The shine, gleam, and allure of exotic Asian objects is a visual language, one that can be appropriated and utilised. I see this tendency in my own practice as an artist and jewellery maker. I see in the works of myself and other artists of the Chinese diaspora how we enter into conversation with these objects of ‘the Chinese taste.’ There is a disruption of the narrative when the decorative object starts to adorn itself, when the Asian body begins to comment on its own Asianness. Surrounded by these emblems of Asiatic personhood, they become malleable in our hands. The subject-object divide collapses and the Chinese caricature becomes the author of her own plot.

Bibliography

  • Cheng, Anne Anlin. Ornamentalism. New York: Oxford University Press, 2019.

 

  • Sloboda, Stacey. Chinoiserie: Commerce and Critical Ornament in Eighteenth-Century Britain. Studies in Design.

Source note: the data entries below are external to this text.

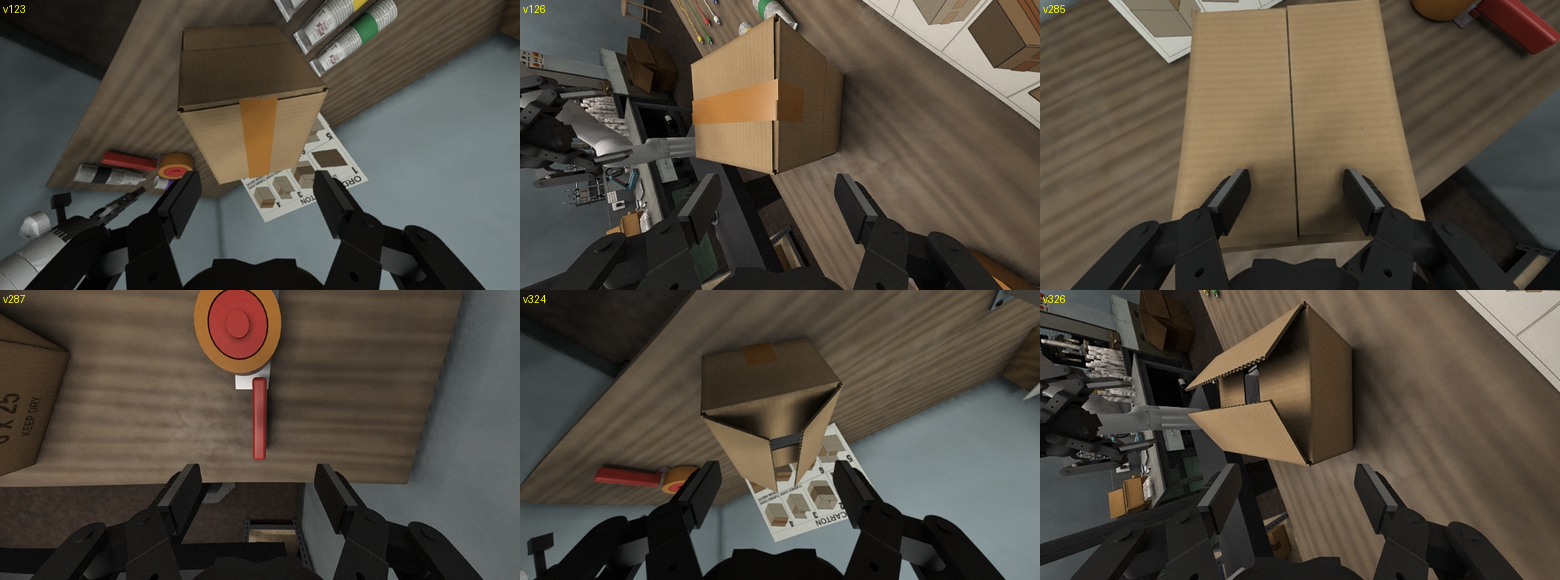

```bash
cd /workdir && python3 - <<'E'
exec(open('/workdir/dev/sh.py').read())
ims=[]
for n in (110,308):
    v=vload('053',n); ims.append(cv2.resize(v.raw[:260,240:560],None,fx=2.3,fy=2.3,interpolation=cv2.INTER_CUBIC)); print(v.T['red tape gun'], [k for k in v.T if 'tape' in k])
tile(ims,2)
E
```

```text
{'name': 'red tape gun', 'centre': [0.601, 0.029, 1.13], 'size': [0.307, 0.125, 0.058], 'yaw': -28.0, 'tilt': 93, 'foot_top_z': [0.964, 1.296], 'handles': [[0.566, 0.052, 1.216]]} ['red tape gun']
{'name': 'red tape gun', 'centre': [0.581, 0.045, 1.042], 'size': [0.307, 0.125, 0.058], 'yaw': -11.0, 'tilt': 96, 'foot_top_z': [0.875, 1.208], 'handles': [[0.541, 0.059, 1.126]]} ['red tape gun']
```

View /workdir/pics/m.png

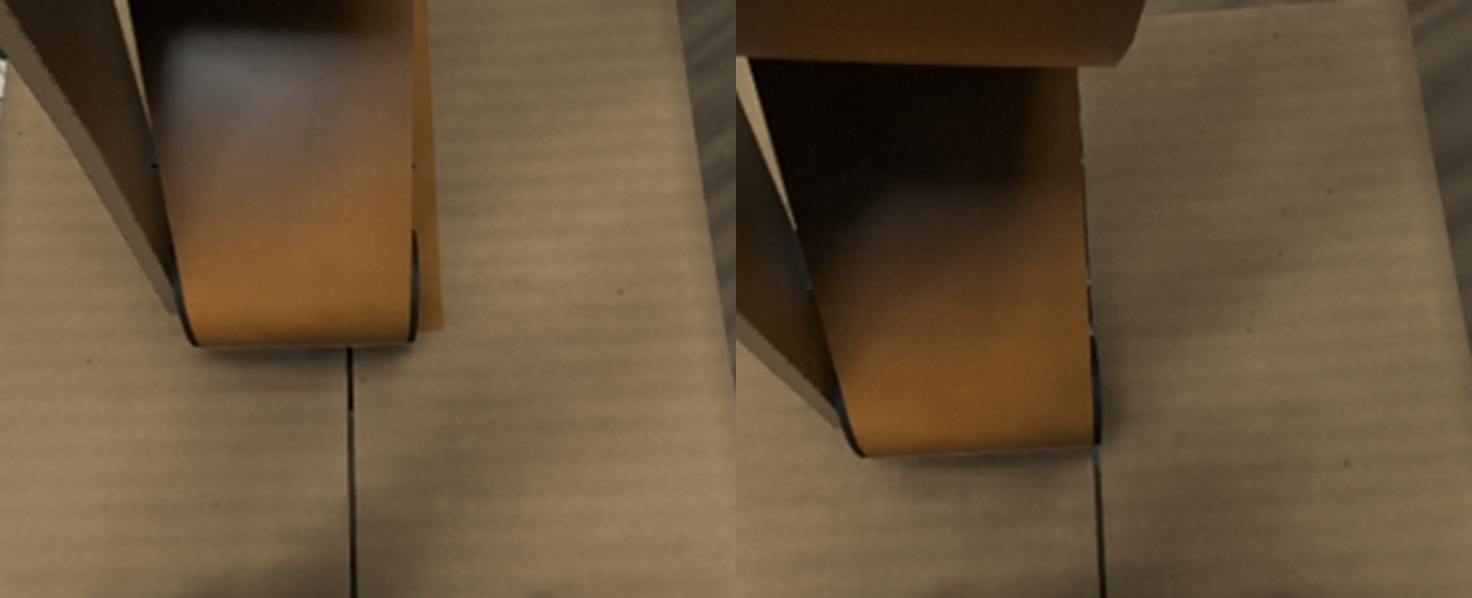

Manchester New York: Manchester university press, 2014.

 

  • Yang, Chi-ming. “Virtue’s Vogues: Eastern Authenticity and the Commodification of Chinese-Ness on the 18th-Century Stage.” Comparative Literature Studies 39, no. 4 (2002): 326–46. http:// www.jstor.org/stable/40247363.

 

Cover image

‘Exotic Commodities’, isabel wang pontoppidan & James Bowie, 2021.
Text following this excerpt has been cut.